Overview

An Adaptive Engine cluster consists of 4 architectural components:
  1. Control plane: hosts the UI, permissions system and user-facing APIs.
  2. Compute plane: spans one or multiple GPU servers, runs AI inference and training.
  3. Shared storage: stores model files and training artifacts.
  4. Database: stores model interactions, projects metadata and overall application state.

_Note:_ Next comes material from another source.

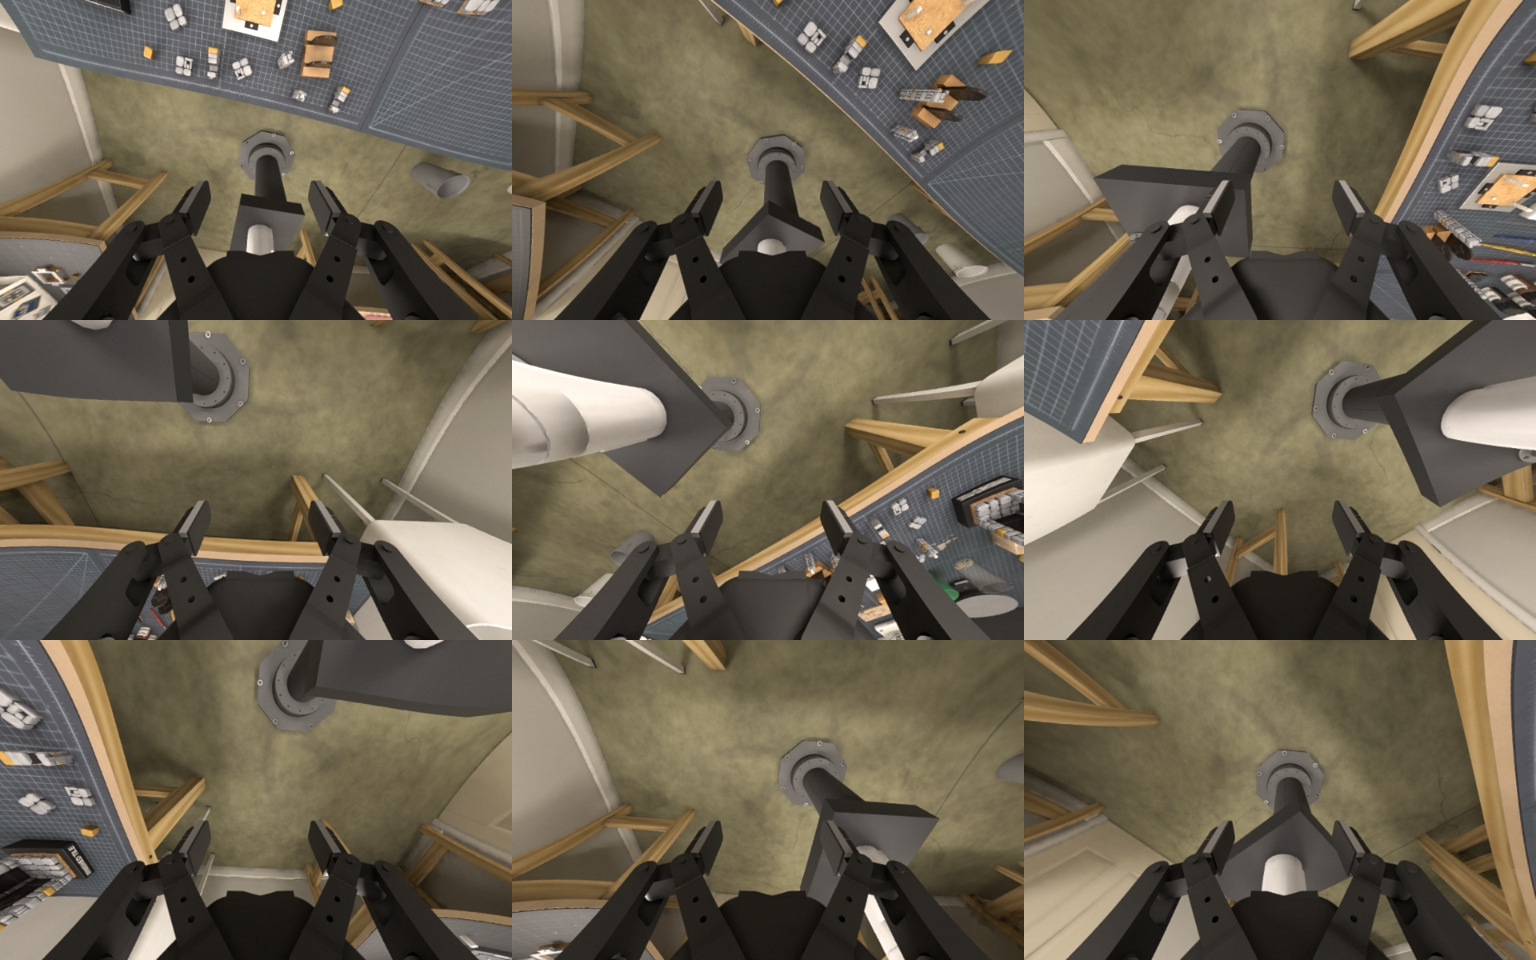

High-level overview of Adaptive Engine system architecture

Components

Control plane

The control plane is a low-latency, containerized service, which serves the platform’s user interface and APIs. It runs on CPU and needs as little as 4vCPU and 16GB memory.

Compute plane

The compute plane is a high-performance, multi-modal, multi-GPU, multi-node AI computing framework capable of large scale model training and inference. It is purpose-built for the most demanding modern AI workloads, including reinforcement learning (RL), pre-training, and high-concurrency multi-model inference
  • The compute plane is compatible with the following NVIDIA GPUs: L40, L40S, A100, H100, H200, B200, GB200.
  • The compute plane can run both on multi-GPU servers or single-GPU servers.
  • The presence of intra-node GPU interconnect (NVLink) is optional, though recommended for training and large-model inference.
  • The compute plane is compatible with PCIe-connected multi-GPU servers, such as Amazon EC2 g6.12xlarge or g6e.12xlarge.

Shared storage

The shared storage stores model files and datasets. It can be any POSIX-compatible storage (local disk, NFS) or S3-compatible object storage.

Database

The database is a v16+ Postgres database which stores model interactions and application metadata, including user permissions and settings. To enforce maximum security, blocking permissions checks are run at each inference, meaning the database must be located sufficiently close to the control plane to avoid penalizing inference performance.

Examples

The below table gives examples of cloud services that can power each component:
ComponentAWSGCPAzure
Control & compute planesAmazon EC2, EKSGCE, GKEAzure VM, AKS
Shared storageAmazon S3, FSx for LustreGCS, FilestoreAzure Files, Azure Blob Storage (with s3proxy)
DatabaseRDS PostgreSQL, AuroraCloud SQL, AlloyDBAzure Database

Architecture observations

  • Adaptive Engine is built on open standards (Linux, Postgres, Rust, Docker) ensuring low infrastructure lock-in and high portability. Adaptive Engine clusters have been successfully deployed across hyperscalers (AWS, Google Cloud, Microsoft Azure), several neoclouds and on-premises data centers across Asia, Europe and North America.
  • The four Adaptive Engine components can be all collocated, so that an Adaptive Engine cluster can technically fit within a single self-sufficient server with no reliance on any extra cloud services.
  • In practice, for sustained use we recommend the use of an external database and an external storage to facilitate the independent scaling of each component, increase availability and limit the blast radius of failures.
  • We recommend GPU VMs to have 300GB+ of local storage to accommodate Docker images and model local cache.

Compute plane deep dive

Detailed architecture of a fictional Amazon EKS deployment with an H200-based static pool for training and a G6e autoscaled pool for inference.

Compute pools

A compute pool is a cell of one or multiple homogeneous servers that receives one or multiple GPU workloads. There are two types of compute pools:
  • Inference pools support inference endpoints only, and can optionally be autoscaled. Read more in the Adaptive Engine Helm Chart.
  • Static pools support an arbitrary amount of stateful servers and cannot be autoscaled. They can however be scaled up and down programmatically with minor transition time.
An Adaptive Engine cluster can accommodate multiple inference pools and multiple static pools, for example representing different capacity reservations or different instance/GPU types.

GPU workloads

Adaptive Engine runs 3 types of GPU workloads:
  1. Inference endpoints, which serve models for low-latency, high-throughput real-time inference and offer a variety of features and controls. Read more in the inference optimization page.
  2. Recipe runs, which are scripted, used-defined batch tasks. Model training, fine-tuning, data generation and evaluation can be scripted as recipe runs. Read more about runs in the runs page.
  3. Interactive sessions, which allow you to directly connect to a GPU via Secure WebSockets for real-time, remote execution of client-side code. Read more about sessions in the recipe page.
Adaptive Engine GPU workloads target one or multiple compute pools:
  • Inference endpoints can run on a combination of multiple inference or static compute pools, making your model deployments scalable and fault-tolerant.
  • Recipe runs and interactive sessions run only on static pools.
  • Within a static pool, it is possible to control the amount of GPUs allocated to recipe runs and interactive sessions using the environment variable ADAPTIVE_EXCLUSIVE_PARTITION_SIZE. For example, on a static pool of 8 x H200 servers cumulating a total of 64 H200 GPUs, ADAPTIVE_EXCLUSIVE_PARTITION_SIZE=60 means that 4 GPUs will be reserved for inference endpoint deployment, and 60 for recipe runs and interactive sessions.